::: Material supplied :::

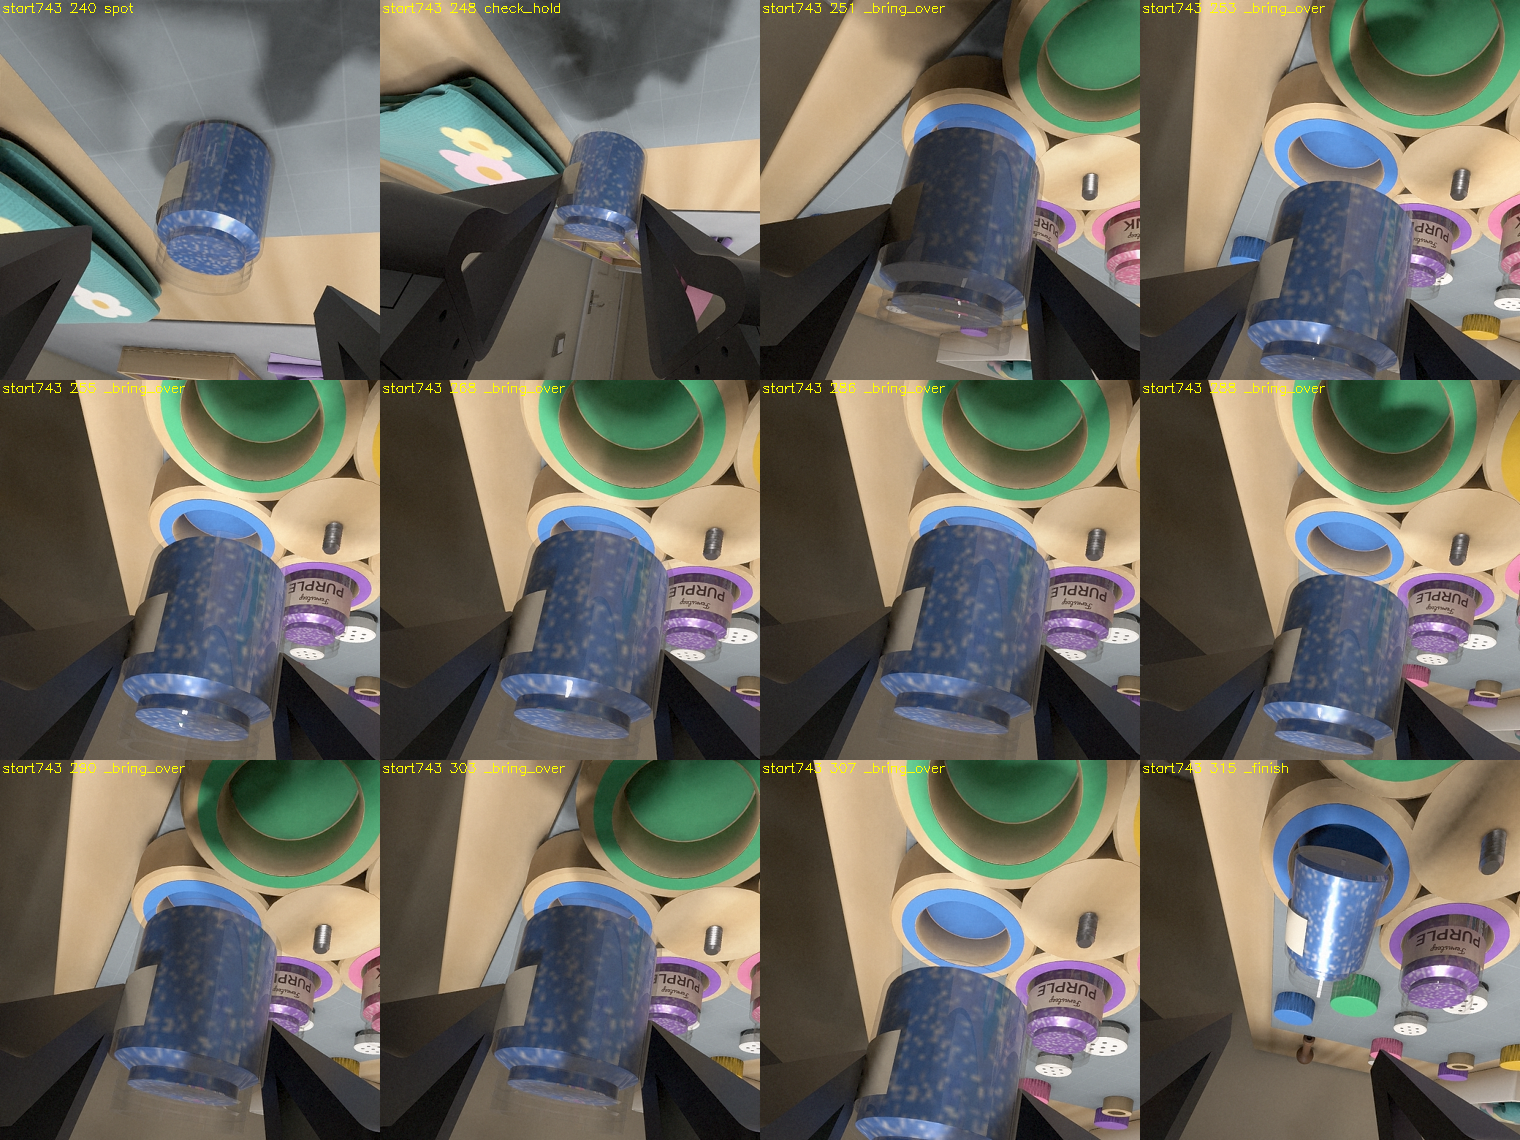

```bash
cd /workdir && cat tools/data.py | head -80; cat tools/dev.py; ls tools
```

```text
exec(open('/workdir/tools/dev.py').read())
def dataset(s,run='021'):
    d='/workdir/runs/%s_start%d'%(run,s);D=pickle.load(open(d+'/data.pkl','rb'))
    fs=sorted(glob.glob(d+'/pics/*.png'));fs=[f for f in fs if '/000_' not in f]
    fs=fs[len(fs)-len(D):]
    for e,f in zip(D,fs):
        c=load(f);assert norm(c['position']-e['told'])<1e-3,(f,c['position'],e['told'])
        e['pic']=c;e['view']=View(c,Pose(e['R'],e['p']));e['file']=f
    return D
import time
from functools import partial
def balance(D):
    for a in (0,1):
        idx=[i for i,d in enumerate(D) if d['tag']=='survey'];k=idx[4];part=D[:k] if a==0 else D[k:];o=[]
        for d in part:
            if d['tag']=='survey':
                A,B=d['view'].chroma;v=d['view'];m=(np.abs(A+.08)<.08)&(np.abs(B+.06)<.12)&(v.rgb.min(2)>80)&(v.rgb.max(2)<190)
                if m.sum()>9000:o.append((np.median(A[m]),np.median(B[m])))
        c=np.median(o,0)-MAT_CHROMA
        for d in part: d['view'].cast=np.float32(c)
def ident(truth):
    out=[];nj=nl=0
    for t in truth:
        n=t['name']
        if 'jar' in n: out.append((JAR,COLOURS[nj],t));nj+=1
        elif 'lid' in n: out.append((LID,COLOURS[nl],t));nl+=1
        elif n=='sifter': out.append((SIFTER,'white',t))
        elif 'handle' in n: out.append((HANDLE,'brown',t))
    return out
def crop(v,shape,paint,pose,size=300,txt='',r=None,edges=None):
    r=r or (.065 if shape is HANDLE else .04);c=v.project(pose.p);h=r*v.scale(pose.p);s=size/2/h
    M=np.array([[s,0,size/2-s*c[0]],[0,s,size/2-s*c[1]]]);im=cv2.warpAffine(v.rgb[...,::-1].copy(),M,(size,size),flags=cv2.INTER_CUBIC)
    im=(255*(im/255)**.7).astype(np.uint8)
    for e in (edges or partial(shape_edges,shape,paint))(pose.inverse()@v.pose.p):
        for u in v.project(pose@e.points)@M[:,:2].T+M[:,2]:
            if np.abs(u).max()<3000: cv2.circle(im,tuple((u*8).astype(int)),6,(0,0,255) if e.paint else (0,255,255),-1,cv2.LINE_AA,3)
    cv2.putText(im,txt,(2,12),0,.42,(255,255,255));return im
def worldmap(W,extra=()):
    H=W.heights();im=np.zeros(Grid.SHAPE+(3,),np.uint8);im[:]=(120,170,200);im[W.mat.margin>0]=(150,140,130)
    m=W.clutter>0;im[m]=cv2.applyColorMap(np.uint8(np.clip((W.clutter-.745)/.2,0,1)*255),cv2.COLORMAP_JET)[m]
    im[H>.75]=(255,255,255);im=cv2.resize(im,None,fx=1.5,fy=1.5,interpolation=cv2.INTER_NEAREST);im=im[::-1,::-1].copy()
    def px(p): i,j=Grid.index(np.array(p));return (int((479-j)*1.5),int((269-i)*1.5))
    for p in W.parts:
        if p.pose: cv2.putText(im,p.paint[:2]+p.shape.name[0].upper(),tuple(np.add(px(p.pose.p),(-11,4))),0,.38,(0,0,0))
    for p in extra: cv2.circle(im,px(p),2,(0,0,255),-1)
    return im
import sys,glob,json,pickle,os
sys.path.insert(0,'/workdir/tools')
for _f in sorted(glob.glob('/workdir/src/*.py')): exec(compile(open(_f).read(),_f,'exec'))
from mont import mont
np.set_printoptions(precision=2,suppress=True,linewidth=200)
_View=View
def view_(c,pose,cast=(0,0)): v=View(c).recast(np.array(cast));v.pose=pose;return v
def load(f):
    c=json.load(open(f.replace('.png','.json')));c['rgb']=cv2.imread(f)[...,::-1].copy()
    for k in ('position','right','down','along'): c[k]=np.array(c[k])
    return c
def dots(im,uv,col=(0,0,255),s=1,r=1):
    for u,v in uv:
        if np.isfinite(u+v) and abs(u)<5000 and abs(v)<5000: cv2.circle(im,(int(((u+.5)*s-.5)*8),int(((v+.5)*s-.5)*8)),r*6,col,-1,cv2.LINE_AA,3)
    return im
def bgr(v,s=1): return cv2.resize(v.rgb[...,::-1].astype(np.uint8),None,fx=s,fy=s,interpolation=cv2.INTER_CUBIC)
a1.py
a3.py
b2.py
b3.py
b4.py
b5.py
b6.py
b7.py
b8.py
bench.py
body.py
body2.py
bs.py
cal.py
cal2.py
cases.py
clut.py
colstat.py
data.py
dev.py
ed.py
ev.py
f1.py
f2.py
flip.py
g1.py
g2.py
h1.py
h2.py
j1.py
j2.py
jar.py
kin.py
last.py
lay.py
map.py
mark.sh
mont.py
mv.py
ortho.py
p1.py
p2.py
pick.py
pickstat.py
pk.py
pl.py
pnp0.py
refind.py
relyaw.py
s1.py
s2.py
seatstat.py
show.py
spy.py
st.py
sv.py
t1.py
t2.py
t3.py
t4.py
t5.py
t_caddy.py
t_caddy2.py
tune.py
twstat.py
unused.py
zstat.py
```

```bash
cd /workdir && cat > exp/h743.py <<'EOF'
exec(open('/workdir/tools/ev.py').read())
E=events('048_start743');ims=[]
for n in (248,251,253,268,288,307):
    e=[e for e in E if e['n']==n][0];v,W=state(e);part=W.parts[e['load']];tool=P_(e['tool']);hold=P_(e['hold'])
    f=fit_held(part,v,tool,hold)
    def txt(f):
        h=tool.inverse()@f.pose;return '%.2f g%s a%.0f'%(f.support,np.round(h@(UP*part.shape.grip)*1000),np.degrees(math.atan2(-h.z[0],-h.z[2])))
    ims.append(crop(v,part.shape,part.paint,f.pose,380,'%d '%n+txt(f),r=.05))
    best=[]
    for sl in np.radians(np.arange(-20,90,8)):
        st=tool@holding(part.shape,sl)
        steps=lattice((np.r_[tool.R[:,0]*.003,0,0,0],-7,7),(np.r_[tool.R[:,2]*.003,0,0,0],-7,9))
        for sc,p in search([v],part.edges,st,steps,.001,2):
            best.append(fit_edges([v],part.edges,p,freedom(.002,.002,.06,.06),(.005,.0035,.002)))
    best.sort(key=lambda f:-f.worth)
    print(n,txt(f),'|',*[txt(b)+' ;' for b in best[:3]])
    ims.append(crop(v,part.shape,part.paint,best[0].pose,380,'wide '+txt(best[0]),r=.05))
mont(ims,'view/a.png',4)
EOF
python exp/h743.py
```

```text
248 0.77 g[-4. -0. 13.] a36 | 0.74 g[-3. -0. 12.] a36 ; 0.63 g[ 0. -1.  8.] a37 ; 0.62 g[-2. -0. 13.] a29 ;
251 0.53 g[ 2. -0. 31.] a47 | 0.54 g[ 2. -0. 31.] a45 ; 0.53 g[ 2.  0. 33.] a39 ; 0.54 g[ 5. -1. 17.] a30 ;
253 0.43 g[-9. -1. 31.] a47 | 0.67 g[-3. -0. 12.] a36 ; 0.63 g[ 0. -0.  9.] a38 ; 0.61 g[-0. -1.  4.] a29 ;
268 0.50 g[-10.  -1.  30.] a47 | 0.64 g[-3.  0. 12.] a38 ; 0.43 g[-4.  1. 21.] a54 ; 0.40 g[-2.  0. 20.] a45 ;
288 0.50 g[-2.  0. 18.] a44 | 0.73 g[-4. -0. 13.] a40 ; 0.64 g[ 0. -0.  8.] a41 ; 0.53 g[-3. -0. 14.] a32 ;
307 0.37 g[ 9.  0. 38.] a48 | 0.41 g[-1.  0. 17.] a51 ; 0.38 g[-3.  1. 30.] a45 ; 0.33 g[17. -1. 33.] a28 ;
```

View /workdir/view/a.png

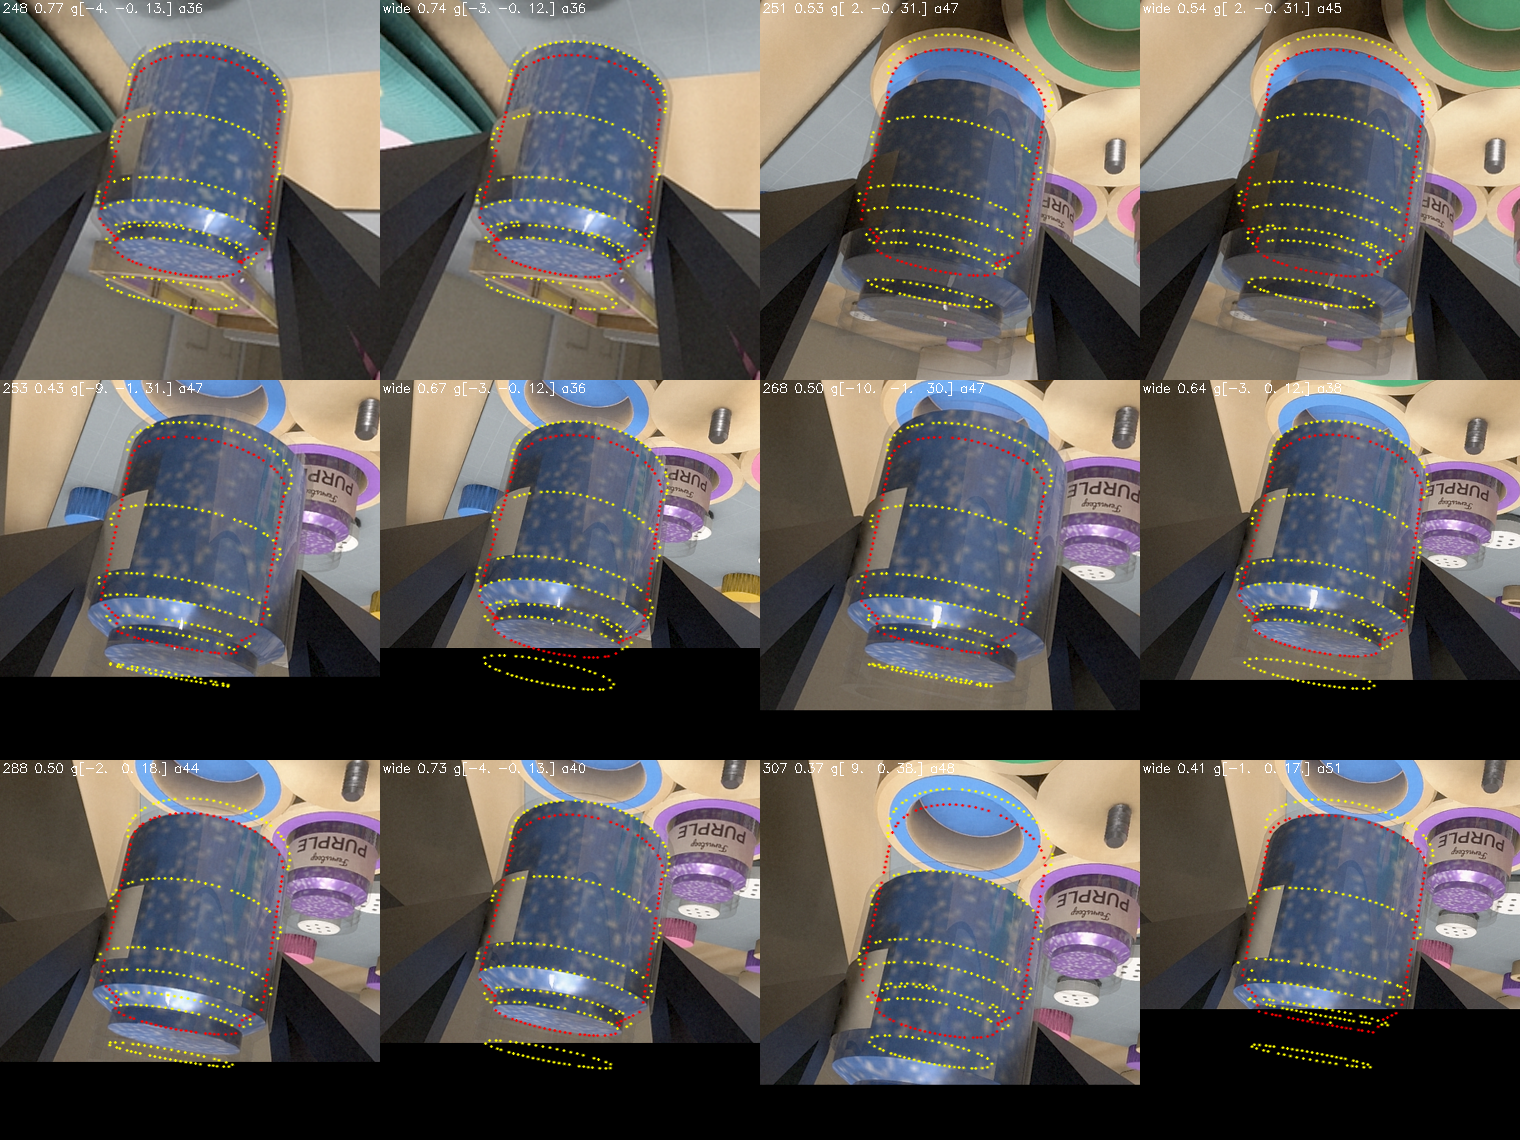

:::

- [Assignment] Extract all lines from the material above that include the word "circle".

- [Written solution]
            if np.abs(u).max()<3000: cv2.circle(im,tuple((u*8).astype(int)),6,(0,0,255) if e.paint else (0,255,255),-1,cv2.LINE_AA,3)
    for p in extra: cv2.circle(im,px(p),2,(0,0,255),-1)
        if np.isfinite(u+v) and abs(u)<5000 and abs(v)<5000: cv2.circle(im,(int(((u+.5)*s-.5)*8),int(((v+.5)*s-.5)*8)),r*6,col,-1,cv2.LINE_AA,3)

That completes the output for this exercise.